To ensure that you get enough sleep, try some of the following suggestions:

  • Develop a sleep schedule and stick to it.
  • Try to go to bed at the same time each night.
  • Wake up at the same time, too.
  • Avoid sleeping in on weekends; sleeping in will reset your body clock, making it harder to wake up on time on Monday.
  • Get 30 or more minutes of physical activity each day.
  • Avoid working out during the three hours before bedtime. Working out close to bedtime will energize you and may interfere with your sleep.
  • Avoid caffeine, nicotine, and alcohol. These substances rob you of quality sleep. Switch to decaf or herbal tea.
  • Quit smoking.
  • Don't use alcohol to induce sleep. An alcoholic beverage (a "night cap") before bed may make you drowsy but it deprives you of deep, restorative sleep.
  • Engage in relaxing activities before bed. Think of it as "wind down" time. Read a book.

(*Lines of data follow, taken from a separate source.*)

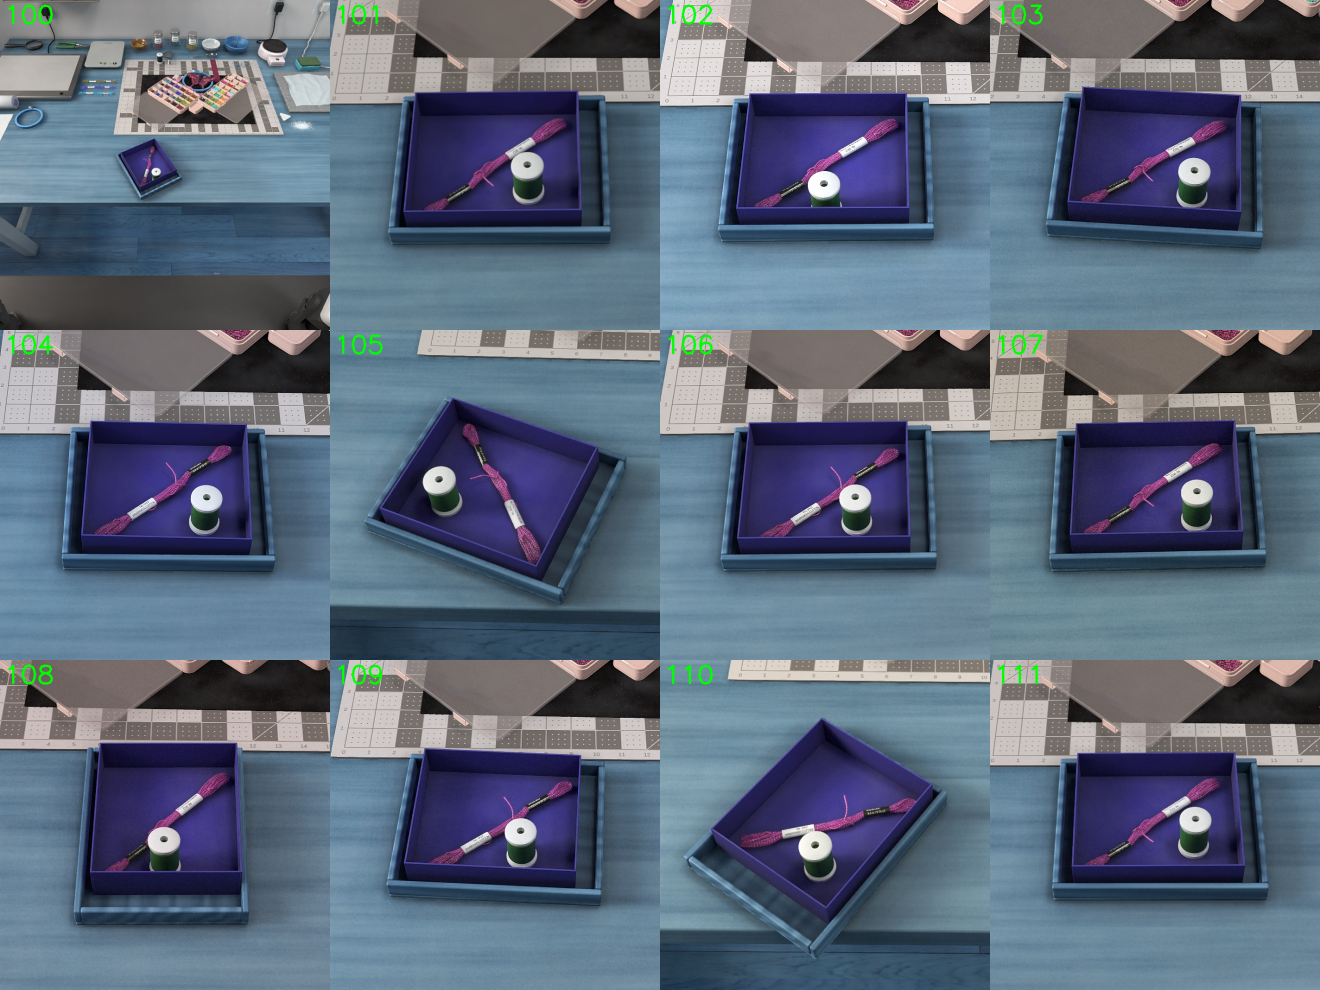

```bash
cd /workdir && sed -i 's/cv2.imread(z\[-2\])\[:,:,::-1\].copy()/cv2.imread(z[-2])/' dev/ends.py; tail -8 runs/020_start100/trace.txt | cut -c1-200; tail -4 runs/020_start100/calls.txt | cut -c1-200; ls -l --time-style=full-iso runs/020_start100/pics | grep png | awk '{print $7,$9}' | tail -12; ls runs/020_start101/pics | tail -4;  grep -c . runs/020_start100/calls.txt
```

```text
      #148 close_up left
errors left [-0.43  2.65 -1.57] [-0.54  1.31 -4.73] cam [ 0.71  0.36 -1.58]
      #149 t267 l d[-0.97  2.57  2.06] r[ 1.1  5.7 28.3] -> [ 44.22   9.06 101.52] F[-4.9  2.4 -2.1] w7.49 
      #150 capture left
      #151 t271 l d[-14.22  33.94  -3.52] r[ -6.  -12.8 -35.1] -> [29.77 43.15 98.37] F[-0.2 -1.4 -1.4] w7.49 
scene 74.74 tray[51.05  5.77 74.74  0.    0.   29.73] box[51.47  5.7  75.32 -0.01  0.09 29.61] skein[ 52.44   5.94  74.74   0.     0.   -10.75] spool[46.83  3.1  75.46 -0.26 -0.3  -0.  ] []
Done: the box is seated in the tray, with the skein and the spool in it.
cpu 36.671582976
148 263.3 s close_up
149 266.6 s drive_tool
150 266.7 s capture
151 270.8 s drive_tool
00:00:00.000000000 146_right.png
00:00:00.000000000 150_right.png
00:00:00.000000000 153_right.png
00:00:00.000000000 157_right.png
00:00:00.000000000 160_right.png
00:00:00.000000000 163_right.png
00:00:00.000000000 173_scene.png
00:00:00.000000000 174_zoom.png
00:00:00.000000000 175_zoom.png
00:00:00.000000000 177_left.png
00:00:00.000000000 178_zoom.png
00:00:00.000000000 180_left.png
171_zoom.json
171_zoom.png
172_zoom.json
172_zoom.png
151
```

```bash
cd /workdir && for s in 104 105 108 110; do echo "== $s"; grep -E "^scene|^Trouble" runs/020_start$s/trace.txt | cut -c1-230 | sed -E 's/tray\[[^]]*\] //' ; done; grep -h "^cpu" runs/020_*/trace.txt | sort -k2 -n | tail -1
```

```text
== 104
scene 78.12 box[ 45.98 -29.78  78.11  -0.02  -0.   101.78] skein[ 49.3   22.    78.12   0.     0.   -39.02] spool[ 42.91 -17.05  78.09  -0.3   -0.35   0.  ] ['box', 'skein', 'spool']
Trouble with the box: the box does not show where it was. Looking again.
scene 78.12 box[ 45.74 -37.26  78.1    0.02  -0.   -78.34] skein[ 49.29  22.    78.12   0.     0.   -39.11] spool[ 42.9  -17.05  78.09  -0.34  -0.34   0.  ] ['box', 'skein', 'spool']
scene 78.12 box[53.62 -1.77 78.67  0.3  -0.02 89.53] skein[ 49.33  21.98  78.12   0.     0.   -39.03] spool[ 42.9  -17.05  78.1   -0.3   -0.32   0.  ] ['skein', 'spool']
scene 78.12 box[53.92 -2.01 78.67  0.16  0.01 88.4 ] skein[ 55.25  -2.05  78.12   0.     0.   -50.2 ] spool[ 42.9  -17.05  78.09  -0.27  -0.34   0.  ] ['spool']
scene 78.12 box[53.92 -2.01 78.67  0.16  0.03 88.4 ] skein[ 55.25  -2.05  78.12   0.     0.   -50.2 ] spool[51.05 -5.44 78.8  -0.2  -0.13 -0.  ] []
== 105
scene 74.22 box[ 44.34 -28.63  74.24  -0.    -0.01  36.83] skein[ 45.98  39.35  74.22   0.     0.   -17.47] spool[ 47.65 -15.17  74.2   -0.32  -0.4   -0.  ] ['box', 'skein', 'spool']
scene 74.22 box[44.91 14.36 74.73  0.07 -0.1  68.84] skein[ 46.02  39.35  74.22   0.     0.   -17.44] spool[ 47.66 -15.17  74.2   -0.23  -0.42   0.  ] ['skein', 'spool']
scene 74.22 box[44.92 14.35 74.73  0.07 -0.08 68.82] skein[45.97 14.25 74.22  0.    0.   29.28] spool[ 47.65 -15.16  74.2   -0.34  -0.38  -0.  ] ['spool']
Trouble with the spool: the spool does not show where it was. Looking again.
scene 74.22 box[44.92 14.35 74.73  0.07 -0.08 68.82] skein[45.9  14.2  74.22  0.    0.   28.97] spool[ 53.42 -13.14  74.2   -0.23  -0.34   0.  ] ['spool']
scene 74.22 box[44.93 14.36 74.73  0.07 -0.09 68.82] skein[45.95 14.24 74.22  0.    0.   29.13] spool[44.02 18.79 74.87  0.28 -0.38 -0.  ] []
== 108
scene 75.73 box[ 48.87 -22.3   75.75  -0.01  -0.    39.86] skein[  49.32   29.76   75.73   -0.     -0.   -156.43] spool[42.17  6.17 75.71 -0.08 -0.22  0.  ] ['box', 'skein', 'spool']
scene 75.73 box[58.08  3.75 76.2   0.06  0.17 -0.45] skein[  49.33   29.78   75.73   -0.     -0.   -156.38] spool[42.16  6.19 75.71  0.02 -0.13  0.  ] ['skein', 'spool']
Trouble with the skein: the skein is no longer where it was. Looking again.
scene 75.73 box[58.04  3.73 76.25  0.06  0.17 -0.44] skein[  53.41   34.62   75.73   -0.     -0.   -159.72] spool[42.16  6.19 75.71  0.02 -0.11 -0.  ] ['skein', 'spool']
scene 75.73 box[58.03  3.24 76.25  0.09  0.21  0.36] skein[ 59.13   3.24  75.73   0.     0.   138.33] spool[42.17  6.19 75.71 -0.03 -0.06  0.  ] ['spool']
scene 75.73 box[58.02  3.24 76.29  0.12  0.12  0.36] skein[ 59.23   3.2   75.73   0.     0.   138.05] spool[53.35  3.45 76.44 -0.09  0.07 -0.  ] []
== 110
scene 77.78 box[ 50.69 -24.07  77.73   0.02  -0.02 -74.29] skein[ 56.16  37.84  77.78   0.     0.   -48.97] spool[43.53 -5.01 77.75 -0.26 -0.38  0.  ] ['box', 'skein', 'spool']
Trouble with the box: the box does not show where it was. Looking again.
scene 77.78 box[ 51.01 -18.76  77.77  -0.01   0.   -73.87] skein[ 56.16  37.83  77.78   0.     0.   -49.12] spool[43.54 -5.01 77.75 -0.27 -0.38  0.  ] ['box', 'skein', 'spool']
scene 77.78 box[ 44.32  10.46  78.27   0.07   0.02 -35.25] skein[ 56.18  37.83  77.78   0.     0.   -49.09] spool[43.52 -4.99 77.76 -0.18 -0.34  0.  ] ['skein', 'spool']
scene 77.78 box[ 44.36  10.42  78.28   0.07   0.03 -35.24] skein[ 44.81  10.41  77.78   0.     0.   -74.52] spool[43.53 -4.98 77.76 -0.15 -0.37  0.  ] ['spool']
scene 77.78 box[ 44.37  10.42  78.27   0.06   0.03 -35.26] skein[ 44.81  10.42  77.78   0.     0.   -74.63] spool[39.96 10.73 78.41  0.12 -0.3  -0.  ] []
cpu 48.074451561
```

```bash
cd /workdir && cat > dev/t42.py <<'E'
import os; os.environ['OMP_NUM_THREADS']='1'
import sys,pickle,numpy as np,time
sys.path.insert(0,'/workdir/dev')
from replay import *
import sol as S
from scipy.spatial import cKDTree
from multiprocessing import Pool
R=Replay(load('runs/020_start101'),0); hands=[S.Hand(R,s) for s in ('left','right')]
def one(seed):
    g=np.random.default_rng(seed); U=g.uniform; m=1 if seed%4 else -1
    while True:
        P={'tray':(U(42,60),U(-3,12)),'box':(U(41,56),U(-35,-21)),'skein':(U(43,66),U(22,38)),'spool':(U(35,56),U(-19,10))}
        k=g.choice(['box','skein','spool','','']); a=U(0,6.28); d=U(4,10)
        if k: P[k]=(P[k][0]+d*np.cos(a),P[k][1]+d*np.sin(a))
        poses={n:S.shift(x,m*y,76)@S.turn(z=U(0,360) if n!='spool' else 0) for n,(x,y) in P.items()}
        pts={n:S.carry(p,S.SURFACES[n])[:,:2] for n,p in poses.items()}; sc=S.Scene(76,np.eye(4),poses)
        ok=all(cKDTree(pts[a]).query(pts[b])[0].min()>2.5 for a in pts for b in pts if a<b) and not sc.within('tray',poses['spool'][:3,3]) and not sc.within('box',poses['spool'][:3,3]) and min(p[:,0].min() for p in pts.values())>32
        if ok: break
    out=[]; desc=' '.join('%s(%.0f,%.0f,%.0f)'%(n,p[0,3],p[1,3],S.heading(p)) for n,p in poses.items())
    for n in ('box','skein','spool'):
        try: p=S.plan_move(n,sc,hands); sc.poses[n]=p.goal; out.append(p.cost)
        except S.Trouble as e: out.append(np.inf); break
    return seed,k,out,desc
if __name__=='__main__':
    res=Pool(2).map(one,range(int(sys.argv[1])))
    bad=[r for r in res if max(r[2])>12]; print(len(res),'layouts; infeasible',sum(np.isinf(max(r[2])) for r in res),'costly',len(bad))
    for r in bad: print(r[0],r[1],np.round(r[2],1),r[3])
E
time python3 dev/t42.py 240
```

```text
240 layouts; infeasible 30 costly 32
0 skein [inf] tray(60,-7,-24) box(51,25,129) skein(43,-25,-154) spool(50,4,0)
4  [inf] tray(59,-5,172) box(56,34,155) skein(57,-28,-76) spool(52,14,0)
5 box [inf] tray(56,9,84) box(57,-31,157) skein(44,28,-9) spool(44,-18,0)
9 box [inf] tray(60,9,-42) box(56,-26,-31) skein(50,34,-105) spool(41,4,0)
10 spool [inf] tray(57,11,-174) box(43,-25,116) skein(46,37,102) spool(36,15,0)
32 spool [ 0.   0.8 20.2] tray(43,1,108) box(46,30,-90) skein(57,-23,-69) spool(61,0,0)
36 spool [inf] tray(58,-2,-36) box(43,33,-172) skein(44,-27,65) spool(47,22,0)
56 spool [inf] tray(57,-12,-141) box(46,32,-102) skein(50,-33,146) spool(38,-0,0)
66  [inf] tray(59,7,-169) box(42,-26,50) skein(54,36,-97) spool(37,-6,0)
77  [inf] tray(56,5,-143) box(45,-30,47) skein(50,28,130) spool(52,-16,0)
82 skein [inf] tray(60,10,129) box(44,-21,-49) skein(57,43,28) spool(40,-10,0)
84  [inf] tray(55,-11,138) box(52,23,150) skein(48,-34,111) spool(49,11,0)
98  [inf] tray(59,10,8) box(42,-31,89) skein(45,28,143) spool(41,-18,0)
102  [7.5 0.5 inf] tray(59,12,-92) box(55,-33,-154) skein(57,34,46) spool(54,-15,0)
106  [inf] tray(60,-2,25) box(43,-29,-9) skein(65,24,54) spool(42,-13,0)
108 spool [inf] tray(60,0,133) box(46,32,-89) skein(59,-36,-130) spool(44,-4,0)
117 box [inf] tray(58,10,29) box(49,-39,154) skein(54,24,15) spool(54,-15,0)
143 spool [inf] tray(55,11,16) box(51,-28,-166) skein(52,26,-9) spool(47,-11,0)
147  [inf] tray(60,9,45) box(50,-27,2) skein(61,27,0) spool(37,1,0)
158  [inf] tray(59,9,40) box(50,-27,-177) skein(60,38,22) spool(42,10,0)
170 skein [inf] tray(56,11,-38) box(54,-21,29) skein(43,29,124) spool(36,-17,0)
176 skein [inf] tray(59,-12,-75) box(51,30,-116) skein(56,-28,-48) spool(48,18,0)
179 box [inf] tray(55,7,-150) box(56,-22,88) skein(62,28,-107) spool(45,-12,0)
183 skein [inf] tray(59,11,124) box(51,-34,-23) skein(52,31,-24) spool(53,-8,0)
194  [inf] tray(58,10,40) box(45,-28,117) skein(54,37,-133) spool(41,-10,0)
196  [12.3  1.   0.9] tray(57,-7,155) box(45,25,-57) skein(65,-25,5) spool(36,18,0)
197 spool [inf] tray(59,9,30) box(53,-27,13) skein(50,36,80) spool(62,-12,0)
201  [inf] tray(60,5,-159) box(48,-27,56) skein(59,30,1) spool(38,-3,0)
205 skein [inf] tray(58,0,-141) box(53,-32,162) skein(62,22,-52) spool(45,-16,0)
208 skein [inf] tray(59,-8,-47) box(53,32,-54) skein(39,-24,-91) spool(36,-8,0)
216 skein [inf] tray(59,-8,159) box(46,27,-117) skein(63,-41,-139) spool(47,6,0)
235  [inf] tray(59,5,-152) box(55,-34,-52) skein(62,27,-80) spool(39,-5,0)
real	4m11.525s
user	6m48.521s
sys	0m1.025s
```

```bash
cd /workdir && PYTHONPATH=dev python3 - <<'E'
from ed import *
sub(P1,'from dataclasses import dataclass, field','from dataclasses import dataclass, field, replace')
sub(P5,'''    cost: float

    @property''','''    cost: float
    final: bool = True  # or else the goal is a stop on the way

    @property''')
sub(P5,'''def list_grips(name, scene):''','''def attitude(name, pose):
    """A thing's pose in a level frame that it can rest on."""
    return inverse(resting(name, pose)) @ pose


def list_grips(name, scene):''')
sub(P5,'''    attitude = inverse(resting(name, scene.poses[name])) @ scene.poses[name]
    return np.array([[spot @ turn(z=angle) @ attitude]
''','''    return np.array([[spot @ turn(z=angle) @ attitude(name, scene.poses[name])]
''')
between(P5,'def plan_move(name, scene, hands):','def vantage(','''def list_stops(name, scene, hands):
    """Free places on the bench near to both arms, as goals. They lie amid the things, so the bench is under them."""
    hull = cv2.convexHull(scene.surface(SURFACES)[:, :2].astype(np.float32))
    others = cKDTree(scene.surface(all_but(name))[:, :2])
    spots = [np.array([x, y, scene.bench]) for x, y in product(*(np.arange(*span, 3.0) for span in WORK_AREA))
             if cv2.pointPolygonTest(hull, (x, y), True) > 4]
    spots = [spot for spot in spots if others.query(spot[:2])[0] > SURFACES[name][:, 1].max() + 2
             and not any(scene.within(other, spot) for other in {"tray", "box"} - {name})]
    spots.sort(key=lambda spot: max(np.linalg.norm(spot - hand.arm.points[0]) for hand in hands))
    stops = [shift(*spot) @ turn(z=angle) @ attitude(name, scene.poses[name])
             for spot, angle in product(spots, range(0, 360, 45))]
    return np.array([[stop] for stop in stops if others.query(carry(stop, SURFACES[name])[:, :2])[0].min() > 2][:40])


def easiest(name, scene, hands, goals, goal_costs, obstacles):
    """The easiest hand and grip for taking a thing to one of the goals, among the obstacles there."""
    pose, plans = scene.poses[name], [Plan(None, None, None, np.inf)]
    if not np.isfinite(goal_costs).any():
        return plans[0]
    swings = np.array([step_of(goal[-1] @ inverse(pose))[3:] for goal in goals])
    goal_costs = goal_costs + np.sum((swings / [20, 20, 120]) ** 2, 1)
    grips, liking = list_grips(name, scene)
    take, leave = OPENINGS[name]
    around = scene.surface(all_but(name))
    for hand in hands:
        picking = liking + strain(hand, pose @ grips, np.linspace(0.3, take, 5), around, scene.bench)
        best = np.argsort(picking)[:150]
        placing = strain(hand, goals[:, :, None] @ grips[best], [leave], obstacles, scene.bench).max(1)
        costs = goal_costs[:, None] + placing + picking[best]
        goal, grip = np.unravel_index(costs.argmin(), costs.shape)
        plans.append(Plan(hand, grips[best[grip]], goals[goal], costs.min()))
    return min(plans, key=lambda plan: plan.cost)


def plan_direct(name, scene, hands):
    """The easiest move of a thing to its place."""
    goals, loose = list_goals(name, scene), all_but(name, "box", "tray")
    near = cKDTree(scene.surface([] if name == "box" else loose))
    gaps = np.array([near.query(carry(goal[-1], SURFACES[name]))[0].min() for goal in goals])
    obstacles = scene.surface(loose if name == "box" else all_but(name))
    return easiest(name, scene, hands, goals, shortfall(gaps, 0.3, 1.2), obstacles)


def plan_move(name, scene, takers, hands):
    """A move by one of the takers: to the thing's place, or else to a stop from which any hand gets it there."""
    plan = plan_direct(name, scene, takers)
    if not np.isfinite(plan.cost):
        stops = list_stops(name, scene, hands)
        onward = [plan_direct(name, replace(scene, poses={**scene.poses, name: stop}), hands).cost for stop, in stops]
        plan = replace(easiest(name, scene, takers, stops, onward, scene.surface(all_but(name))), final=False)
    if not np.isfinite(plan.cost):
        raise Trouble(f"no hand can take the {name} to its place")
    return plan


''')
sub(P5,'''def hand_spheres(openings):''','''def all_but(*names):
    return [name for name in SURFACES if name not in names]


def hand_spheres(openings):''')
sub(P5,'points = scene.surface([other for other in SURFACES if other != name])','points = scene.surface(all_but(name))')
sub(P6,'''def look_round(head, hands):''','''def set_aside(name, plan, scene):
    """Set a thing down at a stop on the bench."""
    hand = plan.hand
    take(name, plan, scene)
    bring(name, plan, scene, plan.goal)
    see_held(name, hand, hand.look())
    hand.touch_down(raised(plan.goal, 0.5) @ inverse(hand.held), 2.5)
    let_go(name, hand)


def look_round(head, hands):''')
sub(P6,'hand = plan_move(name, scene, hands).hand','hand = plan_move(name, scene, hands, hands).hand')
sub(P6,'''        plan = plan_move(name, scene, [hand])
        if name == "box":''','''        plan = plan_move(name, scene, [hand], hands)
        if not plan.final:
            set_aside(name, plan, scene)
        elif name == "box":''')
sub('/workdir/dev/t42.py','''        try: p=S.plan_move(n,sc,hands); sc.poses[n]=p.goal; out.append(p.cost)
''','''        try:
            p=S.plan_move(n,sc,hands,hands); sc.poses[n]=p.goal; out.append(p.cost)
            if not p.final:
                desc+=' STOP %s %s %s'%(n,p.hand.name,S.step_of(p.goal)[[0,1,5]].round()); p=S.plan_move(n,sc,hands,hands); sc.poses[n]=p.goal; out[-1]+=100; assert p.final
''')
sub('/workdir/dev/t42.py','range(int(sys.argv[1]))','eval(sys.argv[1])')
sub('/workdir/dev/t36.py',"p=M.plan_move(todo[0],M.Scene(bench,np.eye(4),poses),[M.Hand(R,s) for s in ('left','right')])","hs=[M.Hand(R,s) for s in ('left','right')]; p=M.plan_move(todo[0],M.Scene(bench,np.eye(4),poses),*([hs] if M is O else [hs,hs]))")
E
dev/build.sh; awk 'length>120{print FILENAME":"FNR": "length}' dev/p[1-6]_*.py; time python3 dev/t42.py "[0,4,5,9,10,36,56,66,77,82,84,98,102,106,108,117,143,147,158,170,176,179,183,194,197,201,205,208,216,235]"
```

  • Soak in a hot tub. Avoid doing physically or mentally stimulating activities such as vigorous housecleaning or intense office work close to bedtime.
  • Leave your troubles outside the bedroom door. Make your bedroom a worry-free zone. If you start to ruminate about problems when you are in bed, try relaxation techniques such as deep breathing or visualization (visualize that you are in a warm, breezy, tropical place, with the sun streaming down on you, nothing but sand, surf, and coconut trees for miles...).
  • Change your attitude. Instead of dreading going to bed in dealing with insomnia, try changing your thinking that when you are in bed, you are in a relaxed environment and that you are comfortable. If you force yourself to adopt this attitude night after night, eventually it will become a comfortable habit - one you won't have to work so hard to maintain.
  • Create a cozy sleep environment: wear comfortable pajamas, make the temperature of the room comfortable for you, darken the room, use soft, comfortable bedding that enhances your sleep experience. If your bed is too hard or lumpy or soft, invest in a new one. If noise is an issue, try to get at the root of the problem: ask your snoring partner to seek evaluation and treatment, ask your neighbors to be quieter, etc.

Hopefully some of the suggestions in this article will benefit aging seniors and their loved ones who often care for them.